De la solitude épidémiologique

Vécu à l’échelle individuelle, ce qui nous arrive, et ce qui doit être pensé, à moins d’en dépérir psychiquement ou physiquement, relève d’une singularité sans pareil dans nos sociétés contemporaines. Plus de 3 milliards de personnes se terrent et vivent présentement dans le confinement, pareils à la condition d’animaux de proie.

Incapable de savoir quel geste viendrait nous préserver de la menace du prédateur invisible, ou quelle rencontre, voire impondérable, scellerait fatalement notre sort.  

Jean-David Zeitoun, médecin et épidémiologiste, soutient dans une tribune publiée le 23 mars dans « Le Monde », que les épidémies connaissent plus de régularités que de singularités. A savoir un drame, noué en 3 actes : d’abord le déni « La probabilité d’une épidémie en France est extrêmement faible parce qu’on a un dispositif », « Le risque d’importation est pratiquement nul » ou « Le risque de propagation est très faible » (Agnès Buzyn). Puis la reconnaissance : « L’épidémie est à nos portes », enfin la réponse publique, aussi chaotique soit-elle.

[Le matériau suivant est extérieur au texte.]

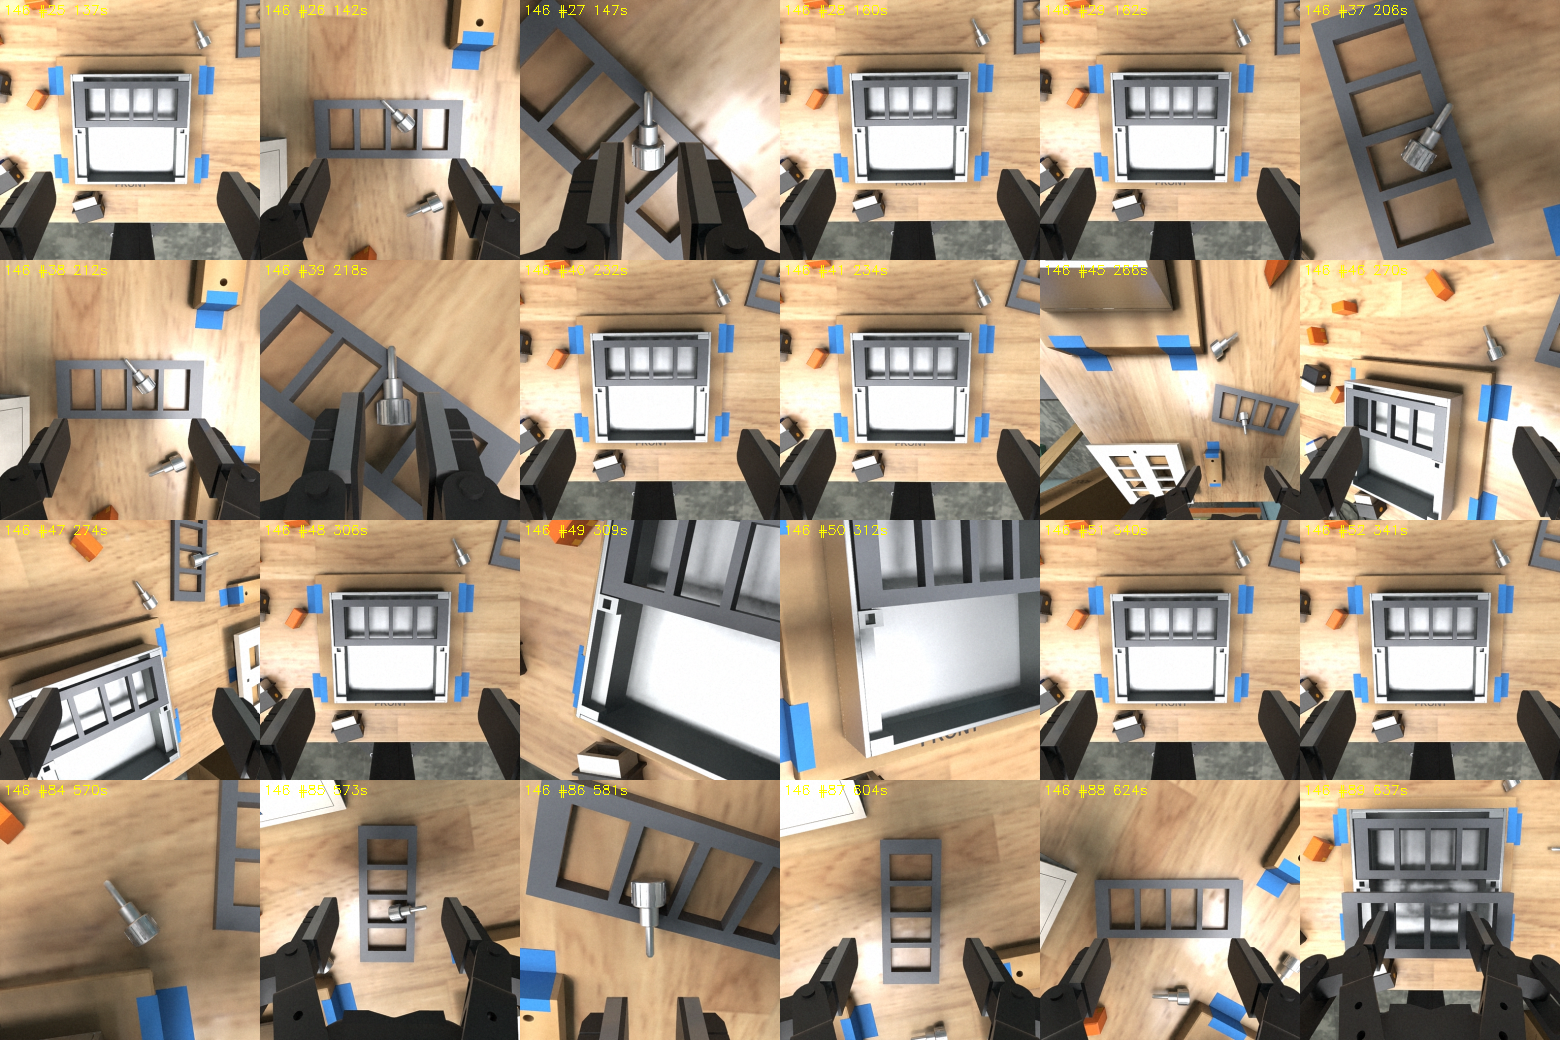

Mais d’autres constantes caractérisent pareillement les épidémies selon le chercheur : « la recherche de responsables, la stigmatisation de communautés, l’échec partiel des interventions sociales, les pertes humaines chez les soignants ».

Face à cela, et démunis comme nous le sommes, le confinement apparait comme la pire des solutions, à l’exception de toutes les autres, puisque nous ne nous sommes pas dotés de moyens de dépistages à grande échelle, comme les coréens, les taïwanais ou les… allemands !

La grippe « espagnole », qui n’était pas ibérique pour un sou, mais plus sûrement américano-chinoise, aura vu que les villes américaines qui se sont claquemurées le plus tôt (comme New-York) sont aussi celles qui ont subi le moins de mortalité, quand celles qui ont tardivement réagies (comme Pittsburgh) ont connu une hécatombe.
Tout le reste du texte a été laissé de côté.